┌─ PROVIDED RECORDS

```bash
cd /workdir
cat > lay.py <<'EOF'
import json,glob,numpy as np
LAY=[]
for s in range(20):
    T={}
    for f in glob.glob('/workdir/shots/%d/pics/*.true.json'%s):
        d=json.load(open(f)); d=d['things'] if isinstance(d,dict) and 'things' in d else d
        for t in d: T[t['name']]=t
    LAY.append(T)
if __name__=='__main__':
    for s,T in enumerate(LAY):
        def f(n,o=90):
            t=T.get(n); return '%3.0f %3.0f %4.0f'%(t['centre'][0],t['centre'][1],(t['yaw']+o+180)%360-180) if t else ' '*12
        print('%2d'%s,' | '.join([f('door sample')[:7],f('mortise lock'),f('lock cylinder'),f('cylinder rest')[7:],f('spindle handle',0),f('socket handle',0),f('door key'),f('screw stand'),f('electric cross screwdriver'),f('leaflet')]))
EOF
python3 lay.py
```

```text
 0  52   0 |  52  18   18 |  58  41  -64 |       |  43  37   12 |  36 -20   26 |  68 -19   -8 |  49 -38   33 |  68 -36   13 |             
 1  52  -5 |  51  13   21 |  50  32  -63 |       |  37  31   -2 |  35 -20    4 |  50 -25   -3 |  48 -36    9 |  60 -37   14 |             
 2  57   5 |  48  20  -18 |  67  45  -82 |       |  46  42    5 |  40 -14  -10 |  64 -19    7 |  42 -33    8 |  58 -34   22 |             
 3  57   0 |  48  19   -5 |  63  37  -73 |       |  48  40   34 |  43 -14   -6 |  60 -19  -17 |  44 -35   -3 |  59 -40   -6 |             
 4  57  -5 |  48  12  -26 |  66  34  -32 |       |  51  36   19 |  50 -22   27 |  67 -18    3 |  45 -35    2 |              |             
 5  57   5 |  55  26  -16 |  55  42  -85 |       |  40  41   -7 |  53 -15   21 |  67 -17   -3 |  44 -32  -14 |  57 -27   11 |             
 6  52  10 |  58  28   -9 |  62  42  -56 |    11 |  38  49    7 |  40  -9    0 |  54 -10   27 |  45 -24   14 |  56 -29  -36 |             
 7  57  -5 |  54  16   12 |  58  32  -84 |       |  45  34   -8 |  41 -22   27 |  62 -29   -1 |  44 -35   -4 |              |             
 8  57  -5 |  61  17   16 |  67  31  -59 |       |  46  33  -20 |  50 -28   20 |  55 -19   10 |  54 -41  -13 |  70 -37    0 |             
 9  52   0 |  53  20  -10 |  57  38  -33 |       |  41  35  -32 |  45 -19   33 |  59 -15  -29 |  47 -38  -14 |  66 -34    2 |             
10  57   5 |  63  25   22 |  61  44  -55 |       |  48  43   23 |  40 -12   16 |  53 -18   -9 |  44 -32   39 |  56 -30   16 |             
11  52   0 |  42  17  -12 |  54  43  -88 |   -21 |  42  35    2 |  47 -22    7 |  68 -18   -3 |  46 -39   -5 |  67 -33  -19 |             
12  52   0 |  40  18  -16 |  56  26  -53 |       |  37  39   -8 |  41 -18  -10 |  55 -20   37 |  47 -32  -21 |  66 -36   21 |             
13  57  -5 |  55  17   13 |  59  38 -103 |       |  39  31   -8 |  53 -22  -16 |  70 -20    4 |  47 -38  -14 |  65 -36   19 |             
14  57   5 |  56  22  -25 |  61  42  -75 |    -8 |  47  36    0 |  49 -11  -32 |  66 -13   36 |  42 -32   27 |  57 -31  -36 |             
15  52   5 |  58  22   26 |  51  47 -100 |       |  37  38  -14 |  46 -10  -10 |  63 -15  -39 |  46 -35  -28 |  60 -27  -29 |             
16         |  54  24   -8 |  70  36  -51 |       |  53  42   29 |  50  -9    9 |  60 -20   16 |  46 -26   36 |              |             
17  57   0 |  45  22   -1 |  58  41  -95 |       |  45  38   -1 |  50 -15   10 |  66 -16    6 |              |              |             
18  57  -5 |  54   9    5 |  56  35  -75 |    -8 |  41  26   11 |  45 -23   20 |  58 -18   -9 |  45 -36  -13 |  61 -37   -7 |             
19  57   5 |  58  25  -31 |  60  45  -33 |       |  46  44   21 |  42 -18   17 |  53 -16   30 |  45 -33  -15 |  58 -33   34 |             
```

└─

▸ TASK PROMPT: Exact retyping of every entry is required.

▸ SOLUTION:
```bash
cd /workdir
cat > lay.py <<'EOF'
import json,glob,numpy as np
LAY=[]
for s in range(20):
    T={}
    for f in glob.glob('/workdir/shots/%d/pics/*.true.json'%s):
        d=json.load(open(f)); d=d['things'] if isinstance(d,dict) and 'things' in d else d
        for t in d: T[t['name']]=t
    LAY.append(T)
if __name__=='__main__':
    for s,T in enumerate(LAY):
        def f(n,o=90):
            t=T.get(n); return '%3.0f %3.0f %4.0f'%(t['centre'][0],t['centre'][1],(t['yaw']+o+180)%360-180) if t else ' '*12
        print('%2d'%s,' | '.join([f('door sample')[:7],f('mortise lock'),f('lock cylinder'),f('cylinder rest')[7:],f('spindle handle',0),f('socket handle',0),f('door key'),f('screw stand'),f('electric cross screwdriver'),f('leaflet')]))
EOF
python3 lay.py
```

```text
 0  52   0 |  52  18   18 |  58  41  -64 |       |  43  37   12 |  36 -20   26 |  68 -19   -8 |  49 -38   33 |  68 -36   13 |             
 1  52  -5 |  51  13   21 |  50  32  -63 |       |  37  31   -2 |  35 -20    4 |  50 -25   -3 |  48 -36    9 |  60 -37   14 |             
 2  57   5 |  48  20  -18 |  67  45  -82 |       |  46  42    5 |  40 -14  -10 |  64 -19    7 |  42 -33    8 |  58 -34   22 |             
 3  57   0 |  48  19   -5 |  63  37  -73 |       |  48  40   34 |  43 -14   -6 |  60 -19  -17 |  44 -35   -3 |  59 -40   -6 |             
 4  57  -5 |  48  12  -26 |  66  34  -32 |       |  51  36   19 |  50 -22   27 |  67 -18    3 |  45 -35    2 |              |             
 5  57   5 |  55  26  -16 |  55  42  -85 |       |  40  41   -7 |  53 -15   21 |  67 -17   -3 |  44 -32  -14 |  57 -27   11 |             
 6  52  10 |  58  28   -9 |  62  42  -56 |    11 |  38  49    7 |  40  -9    0 |  54 -10   27 |  45 -24   14 |  56 -29  -36 |             
 7  57  -5 |  54  16   12 |  58  32  -84 |       |  45  34   -8 |  41 -22   27 |  62 -29   -1 |  44 -35   -4 |              |             
 8  57  -5 |  61  17   16 |  67  31  -59 |       |  46  33  -20 |  50 -28   20 |  55 -19   10 |  54 -41  -13 |  70 -37    0 |             
 9  52   0 |  53  20  -10 |  57  38  -33 |       |  41  35  -32 |  45 -19   33 |  59 -15  -29 |  47 -38  -14 |  66 -34    2 |             
10  57   5 |  63  25   22 |  61  44  -55 |       |  48  43   23 |  40 -12   16 |  53 -18   -9 |  44 -32   39 |  56 -30   16 |             
11  52   0 |  42  17  -12 |  54  43  -88 |   -21 |  42  35    2 |  47 -22    7 |  68 -18   -3 |  46 -39   -5 |  67 -33  -19 |             
12  52   0 |  40  18  -16 |  56  26  -53 |       |  37  39   -8 |  41 -18  -10 |  55 -20   37 |  47 -32  -21 |  66 -36   21 |             
13  57  -5 |  55  17   13 |  59  38 -103 |       |  39  31   -8 |  53 -22  -16 |  70 -20    4 |  47 -38  -14 |  65 -36   19 |             
14  57   5 |  56  22  -25 |  61  42  -75 |    -8 |  47  36    0 |  49 -11  -32 |  66 -13   36 |  42 -32   27 |  57 -31  -36 |             
15  52   5 |  58  22   26 |  51  47 -100 |       |  37  38  -14 |  46 -10  -10 |  63 -15  -39 |  46 -35  -28 |  60 -27  -29 |             
16         |  54  24   -8 |  70  36  -51 |       |  53  42   29 |  50  -9    9 |  60 -20   16 |  46 -26   36 |              |             
17  57   0 |  45  22   -1 |  58  41  -95 |       |  45  38   -1 |  50 -15   10 |  66 -16    6 |              |              |             
18  57  -5 |  54   9    5 |  56  35  -75 |    -8 |  41  26   11 |  45 -23   20 |  58 -18   -9 |  45 -36  -13 |  61 -37   -7 |             
19  57   5 |  58  25  -31 |  60  45  -33 |       |  46  44   21 |  42 -18   17 |  53 -16   30 |  45 -33  -15 |  58 -33   34 |             
```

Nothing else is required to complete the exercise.